= Dawn Elliott =

American biomedical engineer

Dawn M. Elliott is an American biomedical engineer whose research concerns the biomechanics of connective tissue including the tendons, menisci, and intervertebral discs. She is a Blue and Gold Distinguished Professor of Biomedical Engineering at the University of Delaware, adjunct professor of orthopaedic surgery at the Perelman School of Medicine at the University of Pennsylvania, and the former president of the Biomedical Engineering Society.

==Education and career==
Elliott majored in mechanical engineering as an undergraduate at the University of Michigan, graduating in 1988. She earned a master's degree in engineering mechanics at the University of Cincinnati in 1995, and completed a PhD in biomedical engineering at Duke University in 1999.

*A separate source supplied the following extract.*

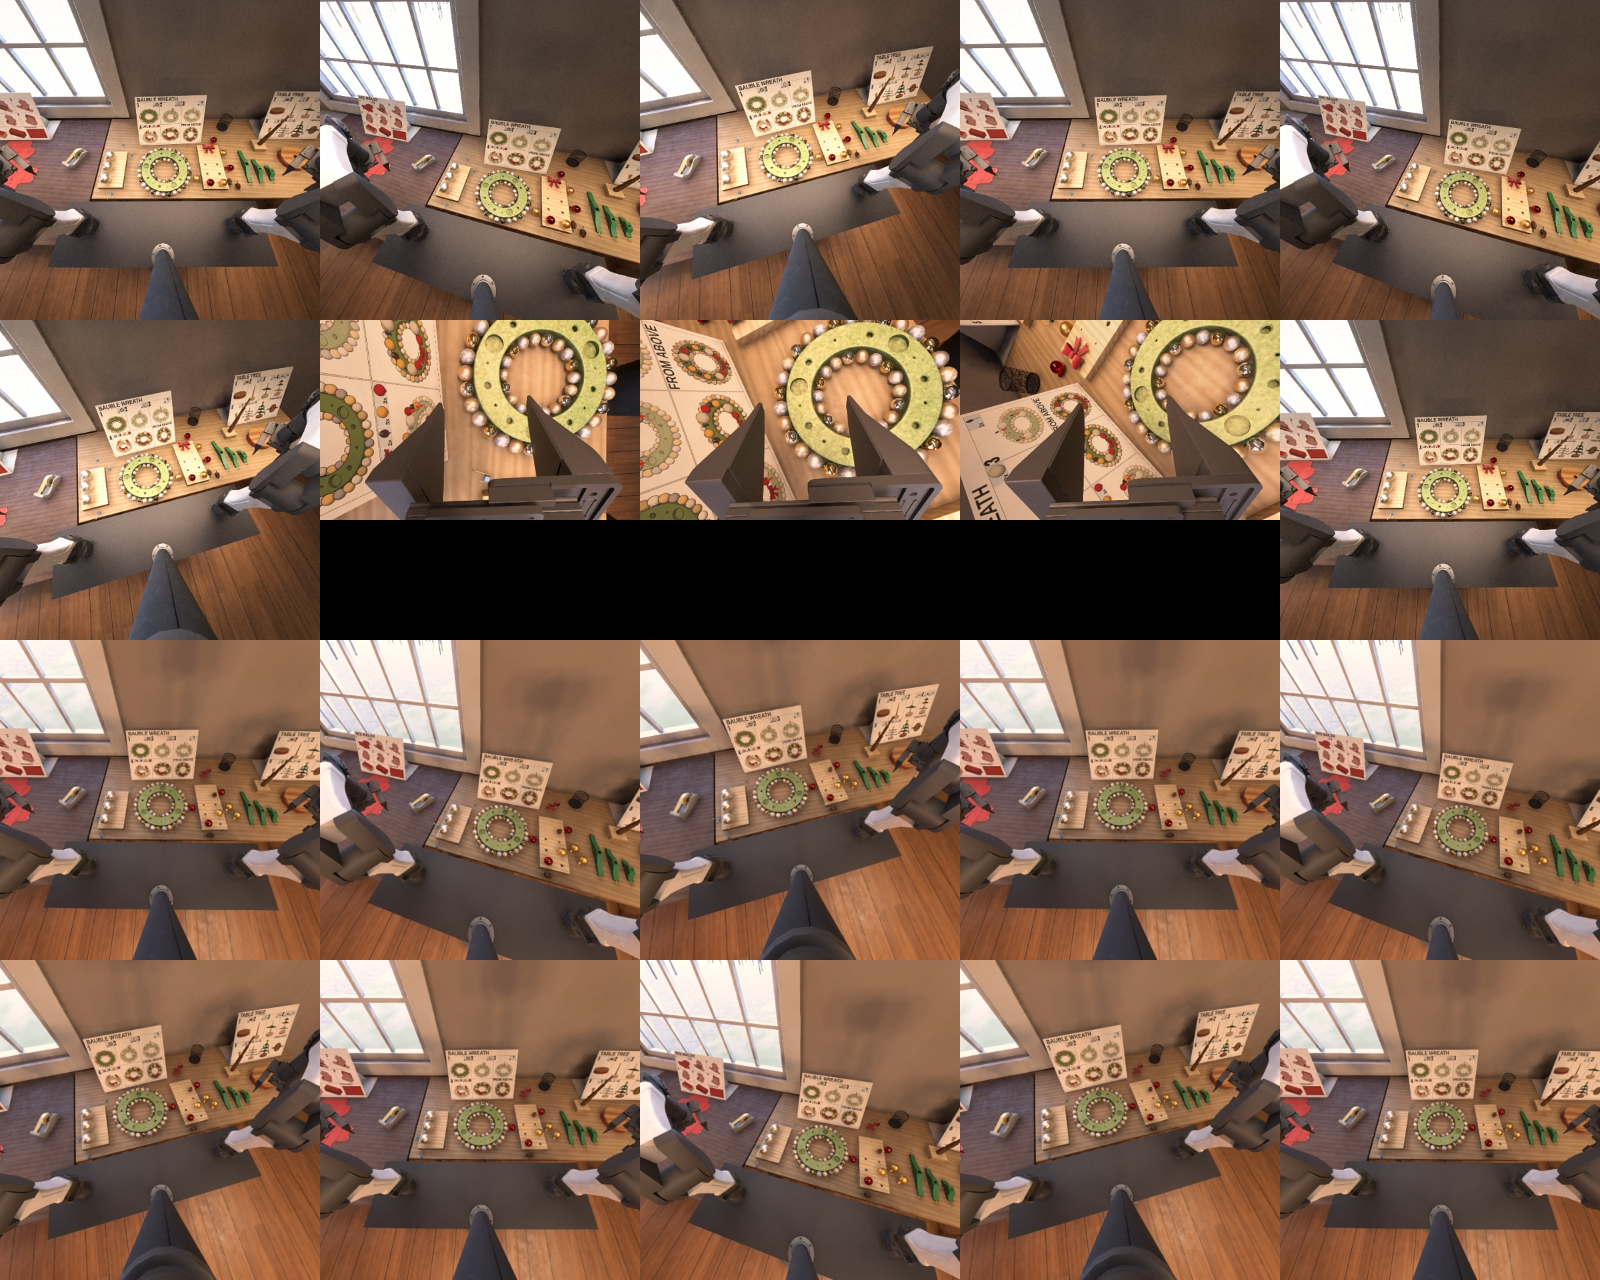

She was a professor of orthopaedic surgery and bioengineering at the University of Pennsylvania for 12 years, before joining the University of Delaware in 2011 as founding chair of the Department of Biomedical Engineering.

She was elected as president of the Biomedical Engineering Society in 2017, for the 2018–2020 term.

==Recognition==
Elliott was named as an ASME Fellow in 2012, and as a Fellow of the American Institute for Medical and Biological Engineering in 2013, "for outstanding contributions to the field of biomechanics, elucidating the mechanical factors that contribute to intervertebral disc degeneration".

In 2015 the American Society of Mechanical Engineers gave Elliott the Van C. Mow Medal. In 2019 she was named as the inaugural winner of the Adele L. Boskey, PhD Award of the Orthopaedic Research Society.